Jackson’s confirmation was mostly shored up from the start. While some moderate Democrats — namely Kyrsten Sinema of Arizona and Joe Manchin of West Virginia — have broken with their party in the evenly divided 50-50 body on policy matters, they have not voted against any of Biden’s judicial nominees.
Throughout the process, Cornyn and Cruz also joined several of their colleagues in arguing that Jackson’s treatment sharply contrasted with how Justice Brett Kavanaugh — who faced a sexual harassment allegation that led to a politicized firestorm — was treated in 2018.

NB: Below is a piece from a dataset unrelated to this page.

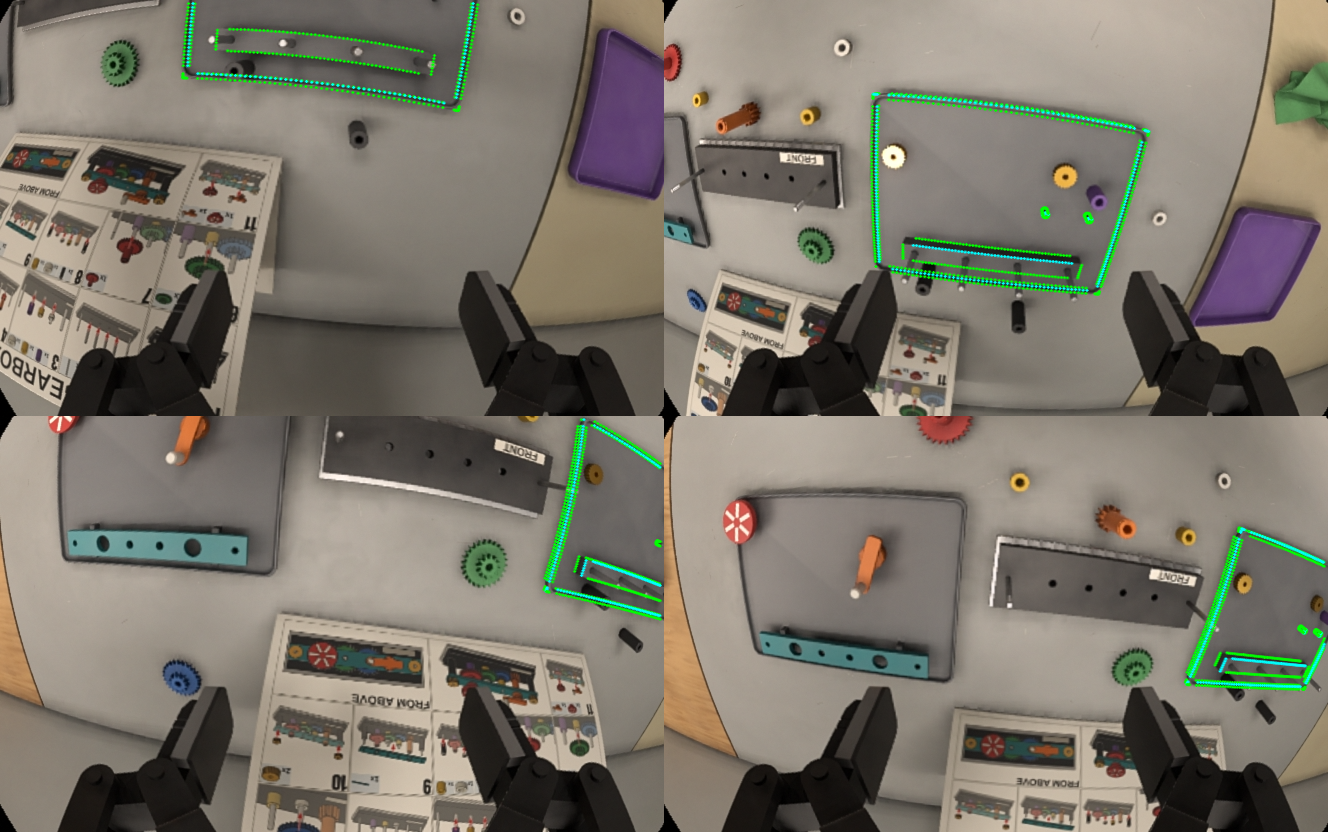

Democrats continually pressed for Republicans to support the nominee. In the end, three moderate Republican senators voted “yes” for Jackson: Susan Collins of Maine, Lisa Murkoski of Alaska and Mitt Romney of Utah. But even without Republican support, Democratic unity would have allowed Vice President Kamala Harris to cast a tie-breaking vote to confirm Jackson.
Even with Jackson’s position secured, the high court’s makeup will remain heavily favorable to conservatives with a 6-3 swing toward justices nominated by Republican presidents. Jackson will replace retiring Justice Stephen Breyer, a member of the court’s liberal wing for whom she completed a clerkship.
Jackson will take her seat on the bench as it is poised to hear several cases that could have sweeping effects on the nation in matters ranging from Native American affairs to race-based affirmative action to environmental law.
With Jackson on the court, the U.S. Supreme Court will not have a majority of white men for the first time since it started evaluating American law more than 200 years ago.